Abstract

It is critical to develop technologies that minimize risk of nuclear reactor failure. Coated claddings present an opportunity to preserve fuel rod integrity in the case of a loss of coolant accident. In this work, the material evolution of quenched Optimized ZIRLO (OPZ) rings and Cr-coated OPZ rings is studied at temperatures up to 1000 °C, until full oxidation in air is uncovered through a variety of microstructural characterization techniques, including optical analysis and X-ray diffraction. A number of microstructural reorienting and complex, multi-stage oxidation mechanisms are found to play a role in the structural and material changes.
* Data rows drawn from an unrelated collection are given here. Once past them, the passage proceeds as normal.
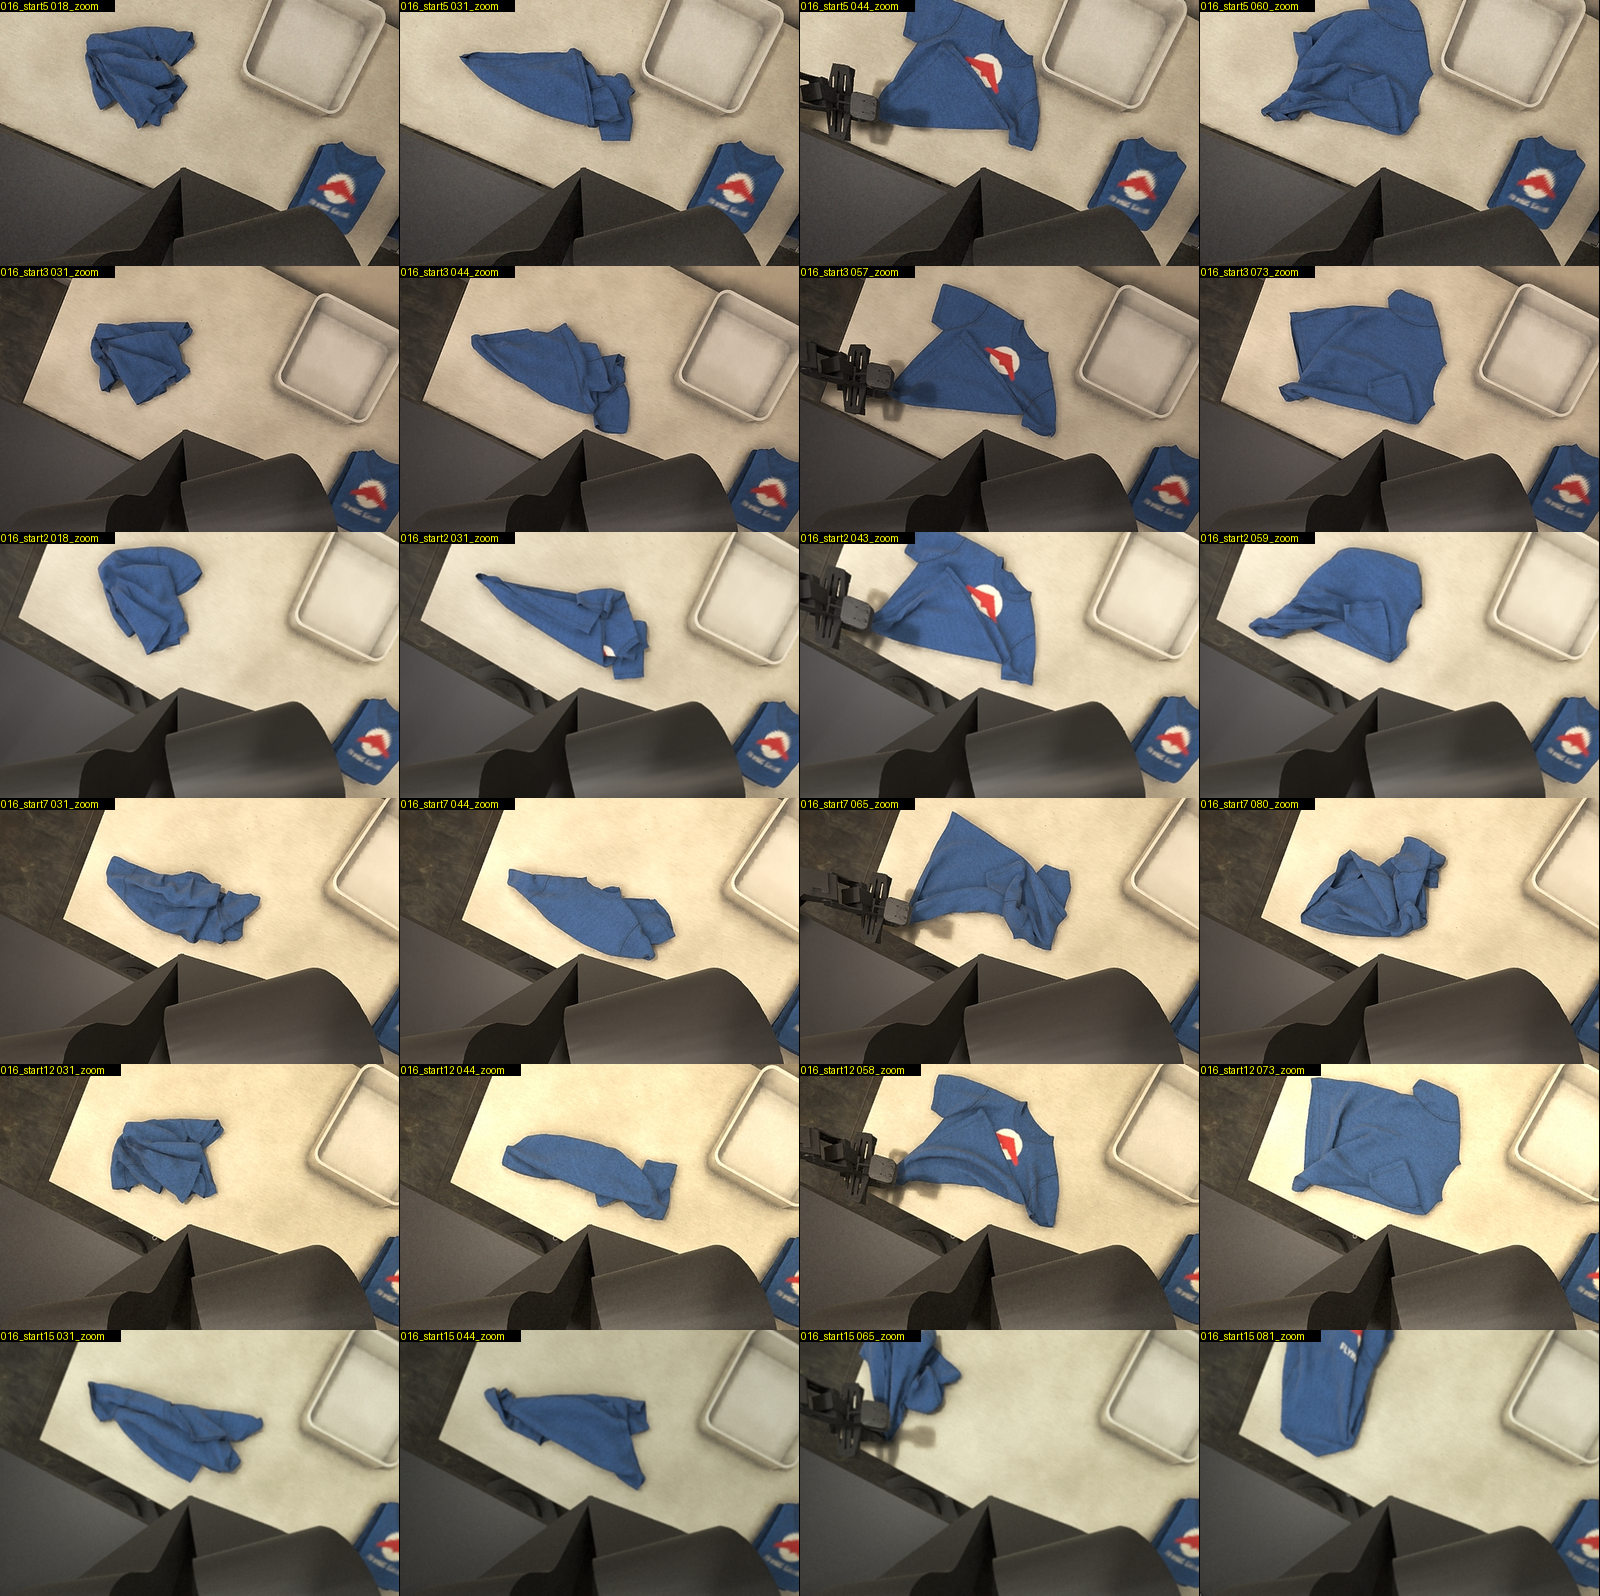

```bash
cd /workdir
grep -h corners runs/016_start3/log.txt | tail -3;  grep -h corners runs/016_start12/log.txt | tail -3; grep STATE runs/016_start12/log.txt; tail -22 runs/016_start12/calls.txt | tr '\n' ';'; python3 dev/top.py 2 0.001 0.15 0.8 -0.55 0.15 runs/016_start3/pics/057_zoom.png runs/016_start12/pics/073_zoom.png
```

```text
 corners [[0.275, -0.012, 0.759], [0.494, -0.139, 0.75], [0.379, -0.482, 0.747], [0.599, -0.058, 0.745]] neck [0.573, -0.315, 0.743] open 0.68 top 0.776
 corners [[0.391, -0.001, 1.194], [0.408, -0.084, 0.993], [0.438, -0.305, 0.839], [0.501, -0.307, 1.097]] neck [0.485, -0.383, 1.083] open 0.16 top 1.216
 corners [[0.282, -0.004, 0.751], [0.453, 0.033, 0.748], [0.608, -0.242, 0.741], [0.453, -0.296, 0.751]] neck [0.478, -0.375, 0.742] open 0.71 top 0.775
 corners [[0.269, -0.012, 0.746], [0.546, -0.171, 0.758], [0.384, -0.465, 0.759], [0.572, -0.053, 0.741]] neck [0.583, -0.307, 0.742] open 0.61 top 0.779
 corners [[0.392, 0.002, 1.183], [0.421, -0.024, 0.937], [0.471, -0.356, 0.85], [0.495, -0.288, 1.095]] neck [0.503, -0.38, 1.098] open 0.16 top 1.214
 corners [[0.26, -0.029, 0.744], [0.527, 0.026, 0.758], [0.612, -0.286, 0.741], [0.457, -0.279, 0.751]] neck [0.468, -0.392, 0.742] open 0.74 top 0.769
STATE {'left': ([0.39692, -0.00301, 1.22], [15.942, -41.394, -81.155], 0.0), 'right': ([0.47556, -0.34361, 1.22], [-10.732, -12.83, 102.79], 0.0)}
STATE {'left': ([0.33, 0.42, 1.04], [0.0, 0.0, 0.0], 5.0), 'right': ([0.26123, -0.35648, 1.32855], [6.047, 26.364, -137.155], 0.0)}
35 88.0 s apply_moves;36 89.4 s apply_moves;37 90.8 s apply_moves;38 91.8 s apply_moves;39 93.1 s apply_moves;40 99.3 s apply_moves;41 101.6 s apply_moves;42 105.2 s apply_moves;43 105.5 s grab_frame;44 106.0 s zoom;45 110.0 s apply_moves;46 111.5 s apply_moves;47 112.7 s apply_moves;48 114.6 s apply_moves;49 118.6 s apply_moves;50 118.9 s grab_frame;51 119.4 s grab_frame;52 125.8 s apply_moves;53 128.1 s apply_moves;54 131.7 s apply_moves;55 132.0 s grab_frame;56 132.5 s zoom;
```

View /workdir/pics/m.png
At 1000 °C, the primary failure mode of uncoated ZIRLO is breakaway oxidation; however, the introduction of a single-sided Cr coating protects ZIRLO from oxygen penetration through the exterior surface. The material is seen to undergo several microstructural reorientations from 315° to 900°C while remaining in the α-Zr phase. At 900 °C, Cr-coated OPZ begins the α to β phase transition, and the chromium diffuses into the substrate layer. When both events are present, the Cr phase change can lead to the formation of a Cr-β-Zr eutectoid, and subsequent eutectic temperature at 1332 °C. For uncoated samples, a new phenomenon of iron-rich oxide (rust) development along the ring center in air at 1000 °C is unveiled and explained as an extension of spinodal decomposition. This study is Part I of a two-part series regarding the behavior of Cr-coated and uncoated OPZ at high temperatures. Part II investigates the internal stresses and other mechanical behaviors induced by metallic restructuring and oxide development.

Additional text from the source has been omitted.